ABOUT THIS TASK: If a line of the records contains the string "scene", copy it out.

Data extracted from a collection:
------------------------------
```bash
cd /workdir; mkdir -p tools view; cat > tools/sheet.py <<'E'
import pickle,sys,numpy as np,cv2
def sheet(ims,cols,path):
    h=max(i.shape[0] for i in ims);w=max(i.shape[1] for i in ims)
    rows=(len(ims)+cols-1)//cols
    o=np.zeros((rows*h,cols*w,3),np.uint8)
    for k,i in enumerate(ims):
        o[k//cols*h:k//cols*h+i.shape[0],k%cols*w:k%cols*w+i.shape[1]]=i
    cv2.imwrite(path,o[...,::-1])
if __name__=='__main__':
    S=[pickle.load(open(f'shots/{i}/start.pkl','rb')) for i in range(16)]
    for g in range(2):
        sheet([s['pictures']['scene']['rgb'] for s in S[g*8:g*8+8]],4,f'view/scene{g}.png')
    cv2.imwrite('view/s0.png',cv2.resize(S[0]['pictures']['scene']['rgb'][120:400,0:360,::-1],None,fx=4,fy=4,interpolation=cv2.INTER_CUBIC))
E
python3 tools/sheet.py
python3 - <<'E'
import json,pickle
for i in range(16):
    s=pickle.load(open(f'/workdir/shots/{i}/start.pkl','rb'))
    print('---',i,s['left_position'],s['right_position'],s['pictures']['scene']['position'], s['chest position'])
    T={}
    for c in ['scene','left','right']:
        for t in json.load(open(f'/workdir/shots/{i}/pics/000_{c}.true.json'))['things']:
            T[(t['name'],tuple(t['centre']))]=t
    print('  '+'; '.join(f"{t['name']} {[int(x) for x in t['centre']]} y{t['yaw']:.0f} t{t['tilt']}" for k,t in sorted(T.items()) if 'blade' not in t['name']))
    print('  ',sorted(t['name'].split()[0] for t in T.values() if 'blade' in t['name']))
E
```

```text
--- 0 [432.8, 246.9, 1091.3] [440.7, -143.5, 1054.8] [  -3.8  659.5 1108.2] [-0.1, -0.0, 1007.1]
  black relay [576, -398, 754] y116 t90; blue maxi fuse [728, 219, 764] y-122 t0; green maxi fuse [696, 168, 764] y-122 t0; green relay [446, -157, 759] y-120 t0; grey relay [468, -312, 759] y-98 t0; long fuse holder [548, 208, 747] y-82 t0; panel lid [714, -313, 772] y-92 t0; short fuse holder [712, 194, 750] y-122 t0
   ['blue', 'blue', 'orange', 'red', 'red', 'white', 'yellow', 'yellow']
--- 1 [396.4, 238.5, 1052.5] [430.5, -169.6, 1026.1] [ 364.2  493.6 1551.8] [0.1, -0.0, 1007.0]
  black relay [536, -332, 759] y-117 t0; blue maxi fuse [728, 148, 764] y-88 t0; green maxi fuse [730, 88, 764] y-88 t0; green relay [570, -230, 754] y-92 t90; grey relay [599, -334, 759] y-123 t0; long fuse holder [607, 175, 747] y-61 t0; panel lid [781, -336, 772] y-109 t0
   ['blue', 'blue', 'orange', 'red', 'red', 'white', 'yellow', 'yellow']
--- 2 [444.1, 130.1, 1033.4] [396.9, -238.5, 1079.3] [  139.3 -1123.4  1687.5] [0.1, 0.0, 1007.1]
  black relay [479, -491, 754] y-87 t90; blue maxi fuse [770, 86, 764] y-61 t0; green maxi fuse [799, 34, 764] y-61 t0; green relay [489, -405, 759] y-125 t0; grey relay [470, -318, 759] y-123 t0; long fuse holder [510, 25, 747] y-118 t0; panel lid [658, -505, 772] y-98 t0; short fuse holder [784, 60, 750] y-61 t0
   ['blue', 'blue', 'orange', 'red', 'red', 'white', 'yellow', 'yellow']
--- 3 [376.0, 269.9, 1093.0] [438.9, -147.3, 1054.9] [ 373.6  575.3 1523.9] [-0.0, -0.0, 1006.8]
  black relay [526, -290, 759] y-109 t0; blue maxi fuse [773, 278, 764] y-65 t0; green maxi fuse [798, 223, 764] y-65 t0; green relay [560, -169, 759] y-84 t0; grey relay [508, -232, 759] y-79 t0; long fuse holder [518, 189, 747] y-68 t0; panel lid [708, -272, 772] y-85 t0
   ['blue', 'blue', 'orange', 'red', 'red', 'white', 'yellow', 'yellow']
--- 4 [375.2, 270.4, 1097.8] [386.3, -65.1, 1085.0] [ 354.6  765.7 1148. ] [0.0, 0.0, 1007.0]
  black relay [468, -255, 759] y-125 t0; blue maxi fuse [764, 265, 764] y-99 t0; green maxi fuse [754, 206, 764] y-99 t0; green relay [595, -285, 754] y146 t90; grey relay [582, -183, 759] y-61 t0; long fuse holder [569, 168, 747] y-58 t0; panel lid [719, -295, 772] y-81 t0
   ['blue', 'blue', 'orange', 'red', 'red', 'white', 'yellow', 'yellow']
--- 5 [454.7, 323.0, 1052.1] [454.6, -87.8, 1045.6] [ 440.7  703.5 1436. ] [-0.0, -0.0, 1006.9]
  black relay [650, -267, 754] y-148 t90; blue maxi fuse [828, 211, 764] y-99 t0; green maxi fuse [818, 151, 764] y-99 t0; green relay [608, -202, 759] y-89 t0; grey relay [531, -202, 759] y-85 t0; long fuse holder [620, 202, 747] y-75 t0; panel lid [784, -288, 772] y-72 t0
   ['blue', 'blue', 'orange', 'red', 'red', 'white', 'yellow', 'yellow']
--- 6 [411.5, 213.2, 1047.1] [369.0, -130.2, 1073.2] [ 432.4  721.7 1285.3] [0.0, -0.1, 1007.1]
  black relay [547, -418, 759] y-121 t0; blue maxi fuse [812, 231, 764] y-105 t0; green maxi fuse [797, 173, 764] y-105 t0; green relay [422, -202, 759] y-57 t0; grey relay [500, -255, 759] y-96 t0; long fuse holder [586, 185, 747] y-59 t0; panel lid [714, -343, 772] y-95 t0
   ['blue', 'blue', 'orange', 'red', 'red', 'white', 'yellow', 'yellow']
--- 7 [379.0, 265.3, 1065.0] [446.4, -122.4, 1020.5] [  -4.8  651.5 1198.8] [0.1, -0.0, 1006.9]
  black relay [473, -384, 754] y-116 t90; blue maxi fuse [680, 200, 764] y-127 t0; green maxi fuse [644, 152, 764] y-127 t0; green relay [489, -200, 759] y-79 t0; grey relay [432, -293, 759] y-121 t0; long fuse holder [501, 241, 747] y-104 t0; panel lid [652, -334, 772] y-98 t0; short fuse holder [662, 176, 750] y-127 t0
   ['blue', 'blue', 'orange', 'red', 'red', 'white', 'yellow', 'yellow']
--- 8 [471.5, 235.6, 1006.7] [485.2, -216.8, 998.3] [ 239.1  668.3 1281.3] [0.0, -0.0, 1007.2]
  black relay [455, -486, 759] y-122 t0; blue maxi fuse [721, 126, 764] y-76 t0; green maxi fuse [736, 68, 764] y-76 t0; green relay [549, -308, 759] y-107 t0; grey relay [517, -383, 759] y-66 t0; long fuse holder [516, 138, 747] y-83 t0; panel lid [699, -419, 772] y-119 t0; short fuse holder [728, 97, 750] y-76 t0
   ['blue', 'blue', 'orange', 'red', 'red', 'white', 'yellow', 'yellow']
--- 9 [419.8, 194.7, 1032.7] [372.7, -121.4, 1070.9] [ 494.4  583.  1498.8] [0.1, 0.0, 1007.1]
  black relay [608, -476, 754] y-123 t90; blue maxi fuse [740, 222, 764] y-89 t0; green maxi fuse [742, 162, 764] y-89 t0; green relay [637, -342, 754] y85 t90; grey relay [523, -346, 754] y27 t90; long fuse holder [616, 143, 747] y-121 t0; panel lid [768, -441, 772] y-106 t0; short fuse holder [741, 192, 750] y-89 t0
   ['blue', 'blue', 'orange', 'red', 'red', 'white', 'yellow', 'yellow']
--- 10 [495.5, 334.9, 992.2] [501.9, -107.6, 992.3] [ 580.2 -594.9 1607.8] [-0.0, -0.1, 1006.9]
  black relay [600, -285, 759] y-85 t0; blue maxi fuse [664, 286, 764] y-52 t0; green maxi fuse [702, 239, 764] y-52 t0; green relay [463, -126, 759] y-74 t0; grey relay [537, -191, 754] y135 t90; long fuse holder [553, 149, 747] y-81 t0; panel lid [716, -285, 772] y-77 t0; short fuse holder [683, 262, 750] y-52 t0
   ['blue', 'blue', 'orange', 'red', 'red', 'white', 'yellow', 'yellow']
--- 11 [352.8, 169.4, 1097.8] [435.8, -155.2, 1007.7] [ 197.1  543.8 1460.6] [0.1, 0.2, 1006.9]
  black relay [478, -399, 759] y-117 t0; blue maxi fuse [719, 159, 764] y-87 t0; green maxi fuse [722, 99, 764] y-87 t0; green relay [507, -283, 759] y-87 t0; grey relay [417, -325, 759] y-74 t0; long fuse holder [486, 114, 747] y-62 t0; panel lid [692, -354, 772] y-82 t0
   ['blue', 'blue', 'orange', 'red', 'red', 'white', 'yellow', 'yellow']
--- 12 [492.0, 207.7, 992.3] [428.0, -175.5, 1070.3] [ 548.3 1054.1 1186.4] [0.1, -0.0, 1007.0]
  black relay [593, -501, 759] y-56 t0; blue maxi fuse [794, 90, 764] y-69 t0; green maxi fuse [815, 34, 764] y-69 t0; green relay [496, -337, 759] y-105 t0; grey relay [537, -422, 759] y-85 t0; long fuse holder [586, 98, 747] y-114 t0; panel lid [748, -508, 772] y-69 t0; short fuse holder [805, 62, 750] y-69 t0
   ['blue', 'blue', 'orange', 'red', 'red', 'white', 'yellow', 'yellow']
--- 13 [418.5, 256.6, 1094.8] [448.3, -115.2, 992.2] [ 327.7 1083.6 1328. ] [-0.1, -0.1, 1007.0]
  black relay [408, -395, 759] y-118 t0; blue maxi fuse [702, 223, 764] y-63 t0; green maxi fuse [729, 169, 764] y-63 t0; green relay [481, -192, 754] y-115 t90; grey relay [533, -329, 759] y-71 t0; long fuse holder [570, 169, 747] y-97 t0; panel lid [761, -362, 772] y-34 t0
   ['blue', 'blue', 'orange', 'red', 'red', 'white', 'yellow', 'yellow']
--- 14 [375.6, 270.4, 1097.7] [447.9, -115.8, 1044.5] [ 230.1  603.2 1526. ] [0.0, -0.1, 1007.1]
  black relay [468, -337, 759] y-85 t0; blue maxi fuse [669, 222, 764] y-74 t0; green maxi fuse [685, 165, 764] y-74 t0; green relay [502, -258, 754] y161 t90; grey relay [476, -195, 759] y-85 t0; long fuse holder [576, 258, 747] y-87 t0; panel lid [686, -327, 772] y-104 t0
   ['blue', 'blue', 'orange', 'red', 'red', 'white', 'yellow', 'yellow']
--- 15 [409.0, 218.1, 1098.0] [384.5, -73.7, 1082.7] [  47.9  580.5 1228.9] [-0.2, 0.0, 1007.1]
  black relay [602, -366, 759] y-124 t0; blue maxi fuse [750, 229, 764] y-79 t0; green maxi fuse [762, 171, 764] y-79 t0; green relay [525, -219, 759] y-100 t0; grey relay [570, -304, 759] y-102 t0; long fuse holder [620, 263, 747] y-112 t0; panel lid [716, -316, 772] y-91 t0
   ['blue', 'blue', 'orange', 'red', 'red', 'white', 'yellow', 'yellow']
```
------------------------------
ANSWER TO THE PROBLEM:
        sheet([s['pictures']['scene']['rgb'] for s in S[g*8:g*8+8]],4,f'view/scene{g}.png')
    cv2.imwrite('view/s0.png',cv2.resize(S[0]['pictures']['scene']['rgb'][120:400,0:360,::-1],None,fx=4,fy=4,interpolation=cv2.INTER_CUBIC))
    print('---',i,s['left_position'],s['right_position'],s['pictures']['scene']['position'], s['chest position'])
    for c in ['scene','left','right']:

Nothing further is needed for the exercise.